Dalam sebuah studi baru-baru ini, para peneliti mengidentifikasi proses yang dijelaskan di atas sebagai faktor risiko potensial untuk mobil self-driving, karena penyerang dapat mengontrol sumber cahaya input untuk menghasilkan garis-garis berwarna berbeda pada gambar yang diambil untuk menyesatkan interpretasi sistem visi komputer untuk mobil self-driving. foto.
Para peneliti menciptakan cahaya sekitar yang berkedip-kedip dengan menggunakan dioda pemancar cahaya (LED) dan mencoba menyesatkan klasifikasi gambar di area yang diserang, dan lensa kamera menciptakan garis-garis berwarna yang mengganggu deteksi objek ketika laser ditembakkan ke dalam lensa.
Meskipun penelitian sebelumnya terbatas pada pengujian single-frame dan para peneliti tidak terlalu banyak membuat rangkaian frame untuk mensimulasikan serangan stabil yang berkelanjutan dalam lingkungan yang terkendali, penelitian ini bertujuan untuk mensimulasikan serangan stabil yang menunjukkan implikasi keamanan server. untuk kendaraan otonom.
Sebuah LED ditembakkan di dekat rambu lalu lintas, yang memproyeksikan cahaya yang terkendali dan berfluktuasi pada rambu tersebut. Frekuensi yang berfluktuasi tidak terlihat oleh mata manusia, sehingga tidak terlihat oleh kita, dan LED tampak seperti perangkat penerangan yang tidak berbahaya.

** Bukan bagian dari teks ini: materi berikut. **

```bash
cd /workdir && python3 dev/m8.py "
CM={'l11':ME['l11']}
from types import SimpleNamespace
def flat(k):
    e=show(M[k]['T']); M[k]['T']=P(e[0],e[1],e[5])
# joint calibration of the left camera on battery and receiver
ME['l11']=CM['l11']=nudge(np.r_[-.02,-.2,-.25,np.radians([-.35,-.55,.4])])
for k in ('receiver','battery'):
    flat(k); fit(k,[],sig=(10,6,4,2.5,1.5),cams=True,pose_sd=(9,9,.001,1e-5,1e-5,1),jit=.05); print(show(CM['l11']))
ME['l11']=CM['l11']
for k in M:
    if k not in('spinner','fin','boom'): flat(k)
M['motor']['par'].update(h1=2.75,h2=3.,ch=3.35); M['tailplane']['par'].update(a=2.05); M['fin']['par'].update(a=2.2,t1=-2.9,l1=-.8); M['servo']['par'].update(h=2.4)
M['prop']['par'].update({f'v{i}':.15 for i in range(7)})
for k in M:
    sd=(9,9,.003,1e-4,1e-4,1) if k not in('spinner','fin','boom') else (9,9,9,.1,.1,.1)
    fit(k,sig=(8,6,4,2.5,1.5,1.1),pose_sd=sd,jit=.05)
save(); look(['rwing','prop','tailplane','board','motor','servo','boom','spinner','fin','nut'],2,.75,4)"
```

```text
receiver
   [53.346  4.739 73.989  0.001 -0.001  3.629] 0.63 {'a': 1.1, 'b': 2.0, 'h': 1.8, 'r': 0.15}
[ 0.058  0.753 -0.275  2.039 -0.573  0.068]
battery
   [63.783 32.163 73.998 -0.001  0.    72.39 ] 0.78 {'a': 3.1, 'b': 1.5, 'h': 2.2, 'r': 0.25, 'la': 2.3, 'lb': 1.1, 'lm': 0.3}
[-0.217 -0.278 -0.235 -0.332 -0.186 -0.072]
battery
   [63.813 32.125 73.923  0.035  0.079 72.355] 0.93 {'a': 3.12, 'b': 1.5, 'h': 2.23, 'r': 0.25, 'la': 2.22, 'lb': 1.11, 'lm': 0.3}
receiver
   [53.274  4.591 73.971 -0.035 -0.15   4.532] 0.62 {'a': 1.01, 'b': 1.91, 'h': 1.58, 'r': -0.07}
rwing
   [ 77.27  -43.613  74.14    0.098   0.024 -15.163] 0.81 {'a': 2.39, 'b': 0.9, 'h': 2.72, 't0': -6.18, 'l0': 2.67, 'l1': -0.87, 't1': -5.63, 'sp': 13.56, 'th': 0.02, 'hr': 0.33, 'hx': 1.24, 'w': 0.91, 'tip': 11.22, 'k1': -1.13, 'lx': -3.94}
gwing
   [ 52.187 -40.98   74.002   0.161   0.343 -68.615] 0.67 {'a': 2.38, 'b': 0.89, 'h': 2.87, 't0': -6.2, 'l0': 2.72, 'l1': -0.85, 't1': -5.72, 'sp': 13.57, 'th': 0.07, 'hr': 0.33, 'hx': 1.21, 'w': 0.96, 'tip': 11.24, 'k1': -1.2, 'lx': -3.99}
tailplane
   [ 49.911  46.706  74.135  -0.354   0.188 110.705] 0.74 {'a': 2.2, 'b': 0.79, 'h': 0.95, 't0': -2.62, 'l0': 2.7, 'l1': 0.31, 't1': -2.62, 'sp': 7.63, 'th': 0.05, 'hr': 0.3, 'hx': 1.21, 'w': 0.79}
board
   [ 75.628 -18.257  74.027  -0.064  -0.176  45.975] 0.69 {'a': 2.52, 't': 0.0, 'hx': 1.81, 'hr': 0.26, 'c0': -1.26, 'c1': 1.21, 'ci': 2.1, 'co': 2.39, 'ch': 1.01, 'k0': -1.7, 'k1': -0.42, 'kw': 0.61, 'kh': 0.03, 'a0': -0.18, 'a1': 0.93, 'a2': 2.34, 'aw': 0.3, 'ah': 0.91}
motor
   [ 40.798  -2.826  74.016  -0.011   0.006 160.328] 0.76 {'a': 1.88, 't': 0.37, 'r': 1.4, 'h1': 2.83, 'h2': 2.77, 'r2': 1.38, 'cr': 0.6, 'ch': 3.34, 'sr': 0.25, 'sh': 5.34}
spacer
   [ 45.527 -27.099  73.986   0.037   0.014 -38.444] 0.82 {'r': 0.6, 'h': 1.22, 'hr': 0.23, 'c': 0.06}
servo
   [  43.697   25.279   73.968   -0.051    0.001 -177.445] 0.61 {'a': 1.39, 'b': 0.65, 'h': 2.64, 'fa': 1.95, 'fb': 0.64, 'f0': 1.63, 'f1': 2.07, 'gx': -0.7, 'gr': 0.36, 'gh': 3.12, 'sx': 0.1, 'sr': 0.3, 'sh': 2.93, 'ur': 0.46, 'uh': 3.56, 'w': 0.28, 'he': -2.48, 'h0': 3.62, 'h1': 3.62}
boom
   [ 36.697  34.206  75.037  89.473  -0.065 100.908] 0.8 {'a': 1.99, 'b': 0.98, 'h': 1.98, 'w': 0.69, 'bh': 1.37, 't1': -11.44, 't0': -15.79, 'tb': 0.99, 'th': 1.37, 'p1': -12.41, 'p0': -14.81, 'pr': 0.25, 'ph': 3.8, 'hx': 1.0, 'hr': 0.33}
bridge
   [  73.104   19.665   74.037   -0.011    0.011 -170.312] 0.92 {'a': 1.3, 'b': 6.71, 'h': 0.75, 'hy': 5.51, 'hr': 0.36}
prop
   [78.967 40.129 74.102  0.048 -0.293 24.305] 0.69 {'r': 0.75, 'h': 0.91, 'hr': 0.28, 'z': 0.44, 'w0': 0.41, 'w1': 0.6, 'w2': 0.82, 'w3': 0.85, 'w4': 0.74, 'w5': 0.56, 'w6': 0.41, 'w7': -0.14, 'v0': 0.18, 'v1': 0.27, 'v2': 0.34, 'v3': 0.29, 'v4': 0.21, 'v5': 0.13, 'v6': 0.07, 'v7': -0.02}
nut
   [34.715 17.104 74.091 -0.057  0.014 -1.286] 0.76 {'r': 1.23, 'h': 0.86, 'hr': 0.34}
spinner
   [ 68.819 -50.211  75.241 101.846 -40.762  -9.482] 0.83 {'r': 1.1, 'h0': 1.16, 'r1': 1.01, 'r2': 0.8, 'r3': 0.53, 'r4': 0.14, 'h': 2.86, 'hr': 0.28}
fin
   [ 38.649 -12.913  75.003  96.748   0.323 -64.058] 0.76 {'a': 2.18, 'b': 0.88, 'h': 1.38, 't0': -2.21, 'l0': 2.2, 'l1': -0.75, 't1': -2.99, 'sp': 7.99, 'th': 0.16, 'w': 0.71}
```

Namun pada kamera, hasilnya sangat berbeda karena terdapat garis-garis berwarna untuk salah menilai pengenalan rambu lalu lintas.
Namun agar serangan tersebut benar-benar menyesatkan sistem self-driving dan membuat keputusan yang salah, hasilnya harus sama dalam beberapa frame berturut-turut karena jika serangan tidak stabil, sistem dapat mengidentifikasi malfungsi dan menyebabkan kendaraan gagal. mode aman, seperti beralih ke mengemudi manual.